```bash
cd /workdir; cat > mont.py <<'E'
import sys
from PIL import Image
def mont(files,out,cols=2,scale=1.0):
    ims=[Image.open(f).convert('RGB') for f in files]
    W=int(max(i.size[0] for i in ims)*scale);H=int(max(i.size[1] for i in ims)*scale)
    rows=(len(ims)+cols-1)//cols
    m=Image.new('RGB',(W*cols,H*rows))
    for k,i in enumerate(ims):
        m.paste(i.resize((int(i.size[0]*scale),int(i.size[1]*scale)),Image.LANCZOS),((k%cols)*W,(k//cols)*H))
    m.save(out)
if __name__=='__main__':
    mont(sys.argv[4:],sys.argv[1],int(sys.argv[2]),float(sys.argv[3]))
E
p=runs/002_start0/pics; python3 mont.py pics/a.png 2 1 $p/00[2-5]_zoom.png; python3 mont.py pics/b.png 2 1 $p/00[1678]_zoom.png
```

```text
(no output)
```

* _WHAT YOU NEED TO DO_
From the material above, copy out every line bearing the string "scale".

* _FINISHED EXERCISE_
def mont(files,out,cols=2,scale=1.0):
    W=int(max(i.size[0] for i in ims)*scale);H=int(max(i.size[1] for i in ims)*scale)
        m.paste(i.resize((int(i.size[0]*scale),int(i.size[1]*scale)),Image.LANCZOS),((k%cols)*W,(k//cols)*H))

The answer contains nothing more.